Паром приблизился к берегу, развернулся и стал двигаться параллельно высоким выцветшим зеленым утесам. Райзер указал на здания сизого цвета, увеличивающиеся по мере нашего приближения, – массивные асимметричные башни, расставленные волнистыми линиями над обрывом. Они поддерживали остатки того, что когда-то могло быть крышей: выпуклые зазубренные куски, похожие на скорлупки огромного яйца. Мы проплыли под ближайшей башней. Паром накренился, выполняя очередной широкий разворот и высоко поднимая брызги. Нашему взгляду предстали зияющие в крыше дыры.
Увлекательное путешествие для маленьких Предтеч! Теперь я понял, о каких детях говорила Винневра.
Во многих километрах дальше высилось большое серое пятно с ровным горизонтальным верхом. Когда мы подплыли ближе, оно превратилось в огромную кривую стену падающей воды. Ее основание тонуло в густых тучах брызг. Водопад, по моим прикидкам, имел высоту девять или десять километров.
– Буря? – нахмурился Райзер.
– Не думаю, – сказал я.
Мы приближались к белой пене. Когда уже казалось, что сейчас окунемся в нее, паром начал подниматься параллельно водопаду – так птица взлетает вдоль стены.
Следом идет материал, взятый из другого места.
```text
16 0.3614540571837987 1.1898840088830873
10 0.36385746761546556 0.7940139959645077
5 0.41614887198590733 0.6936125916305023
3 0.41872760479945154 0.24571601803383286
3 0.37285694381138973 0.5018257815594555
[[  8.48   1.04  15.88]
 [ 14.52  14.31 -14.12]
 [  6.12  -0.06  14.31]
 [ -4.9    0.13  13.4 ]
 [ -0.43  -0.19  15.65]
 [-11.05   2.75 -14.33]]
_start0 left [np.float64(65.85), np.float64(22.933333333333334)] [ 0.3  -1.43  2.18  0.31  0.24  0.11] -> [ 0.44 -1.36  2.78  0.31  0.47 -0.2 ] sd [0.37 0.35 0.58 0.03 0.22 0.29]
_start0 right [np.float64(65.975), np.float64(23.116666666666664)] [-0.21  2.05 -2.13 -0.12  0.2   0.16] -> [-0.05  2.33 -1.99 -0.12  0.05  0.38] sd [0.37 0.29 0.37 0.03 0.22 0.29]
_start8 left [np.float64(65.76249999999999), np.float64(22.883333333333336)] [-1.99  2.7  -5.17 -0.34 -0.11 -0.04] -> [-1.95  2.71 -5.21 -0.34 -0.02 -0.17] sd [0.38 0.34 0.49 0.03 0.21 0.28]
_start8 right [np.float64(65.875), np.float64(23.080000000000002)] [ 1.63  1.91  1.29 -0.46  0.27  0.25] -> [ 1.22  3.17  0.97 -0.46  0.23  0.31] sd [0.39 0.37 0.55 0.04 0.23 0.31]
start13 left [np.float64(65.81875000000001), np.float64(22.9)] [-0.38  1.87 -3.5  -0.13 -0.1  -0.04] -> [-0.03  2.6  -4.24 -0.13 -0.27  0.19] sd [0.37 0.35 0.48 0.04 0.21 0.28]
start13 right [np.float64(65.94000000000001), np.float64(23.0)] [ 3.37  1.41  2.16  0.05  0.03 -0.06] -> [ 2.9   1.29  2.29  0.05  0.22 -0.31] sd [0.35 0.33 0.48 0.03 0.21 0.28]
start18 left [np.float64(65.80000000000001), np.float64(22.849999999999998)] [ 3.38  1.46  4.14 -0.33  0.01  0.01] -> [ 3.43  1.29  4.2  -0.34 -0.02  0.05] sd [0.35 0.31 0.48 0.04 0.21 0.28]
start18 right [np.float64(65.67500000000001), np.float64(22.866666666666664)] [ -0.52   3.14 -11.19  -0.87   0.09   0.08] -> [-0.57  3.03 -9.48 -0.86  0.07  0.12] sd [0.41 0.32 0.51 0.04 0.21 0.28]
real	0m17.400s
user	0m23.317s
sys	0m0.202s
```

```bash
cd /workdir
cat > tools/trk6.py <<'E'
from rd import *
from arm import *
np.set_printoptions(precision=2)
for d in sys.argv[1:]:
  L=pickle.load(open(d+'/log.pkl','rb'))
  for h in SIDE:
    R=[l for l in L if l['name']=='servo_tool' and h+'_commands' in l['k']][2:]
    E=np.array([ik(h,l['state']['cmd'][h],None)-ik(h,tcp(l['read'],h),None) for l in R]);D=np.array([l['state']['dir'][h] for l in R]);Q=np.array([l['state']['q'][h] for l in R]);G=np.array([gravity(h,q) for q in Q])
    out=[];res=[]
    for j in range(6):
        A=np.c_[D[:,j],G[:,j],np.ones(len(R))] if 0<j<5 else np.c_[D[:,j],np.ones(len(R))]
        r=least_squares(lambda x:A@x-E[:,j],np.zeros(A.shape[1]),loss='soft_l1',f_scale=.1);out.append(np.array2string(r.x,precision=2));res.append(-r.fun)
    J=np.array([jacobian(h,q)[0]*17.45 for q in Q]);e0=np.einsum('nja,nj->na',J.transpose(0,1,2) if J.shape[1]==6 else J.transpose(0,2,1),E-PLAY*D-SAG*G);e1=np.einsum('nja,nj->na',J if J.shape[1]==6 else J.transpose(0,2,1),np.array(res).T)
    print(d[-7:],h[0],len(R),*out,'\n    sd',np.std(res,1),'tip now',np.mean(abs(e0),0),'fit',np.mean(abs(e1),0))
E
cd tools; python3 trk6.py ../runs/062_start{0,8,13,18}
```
Достигнув кромки, мы перевалили через нее и помчались над широким пространством зеленой от водорослей воды. Паром снизился к блестящей поверхности и вновь обзавелся широким шлейфом брызг, быстро двигаясь против течения.
Некоторое время спустя течение изменилось и понесло нас к яме в центре водоема – огромной, двадцати-тридцати километров в диаметре. Пробиваясь сквозь череду радуг и облаков водяной пыли, сближаясь с краем внутреннего водопада, я понял, что он намного выше, чем внешний.
– Похоже на мишень, – прокомментировал Райзер. – Библиотекарю нравятся мишени. Как думаете, она здесь?
Рядом встала Винневра.
– Это не Библиотекарь, – упрямо заявила она. – И даже не Предтеча. Это маленький ребенок.
Бессмыслица какая-то. Но лорда-адмирала слова девушки заинтересовали.
Опять это название! Я больше не желал его слышать.
Паром развернулся и накренился, и мы увидели солнце, почти касающееся высокого затененного небесного моста. На востоке проглядывала красно-серая луна с волчьим оскалом, и шириной она была с обе мои ладони – растущий полумесяц, близкий настолько, что даже в его тенях просматривались детали неровной поверхности.
– Предтечи способны разрывать планеты, как апельсин, – сказал я.
Он продемонстрировал орбиту, которая обязательно приведет к столкновению с волчьим шаром. Диаграмма была столь яркой, что я почувствовал себя полуслепым, но зато понял, насколько все важно и срочно. Мои представления об орбитальном движении и крупномасштабных тактических действиях значительно обогатились благодаря наставлениям лорда-адмирала.
А ведь еще недавно я верил, что звезды – это дыры, проклеванные в небе большими птицами, охотящимися на насекомых!
Перевод Ореола на курс столкновения имеет смысл. Если какая-либо сторона утратит контроль и не восстановит его за определенный срок, то по заблаговременно составленному плану колесо будет разбито о шар с волчьей мордой.
То есть самоуничтожится.
Я вцепился в сиденье, охваченный инстинктивным ужасом, однако не из-за мрачной, но все еще абстрактной перспективы.
Паром нырнул в центральный водопад. Кроме низкого гула, мы ничего не услышали, но то, что открылось взорам, заставило нас взвыть и схватиться друг за друга. Даже гигантская Мара заскулила, пряча морду в ладонях.
Пока мы падали, темная стена воды повсюду делилась на сотни вихрящихся вертикальных потоков, которые лучились оттенками синего и зеленого. Потоки переплетались друг с другом, словно змеи, создавали невероятные узоры, сливались и расходились.
Мы вдруг лишились веса и полетели к потолку, цепляясь друг за друга. Райзера и Мару стошнило; меня тянуло последовать их примеру.
Падение в водопаде длилось много минут, а затем вода кончилась; теперь мы летели в бездонную яму. Выше и позади потоки изгибались, образуя вогнутый подвижный потолок. Сомнений не осталось: мы внутри громадного колеса, глубоко под его поверхностью. Куда нам идти теперь, я не представлял.
К нам все еще не возвращался из-за свободного падения вес, но хотя бы тошнота прошла. О скорости спуска было трудно судить, как и о его протяженности: это вполне могли быть десятки или даже сотни километров. Мои глаза постепенно приспособились к темноте – к необыкновенному, чернее ночи, мраку.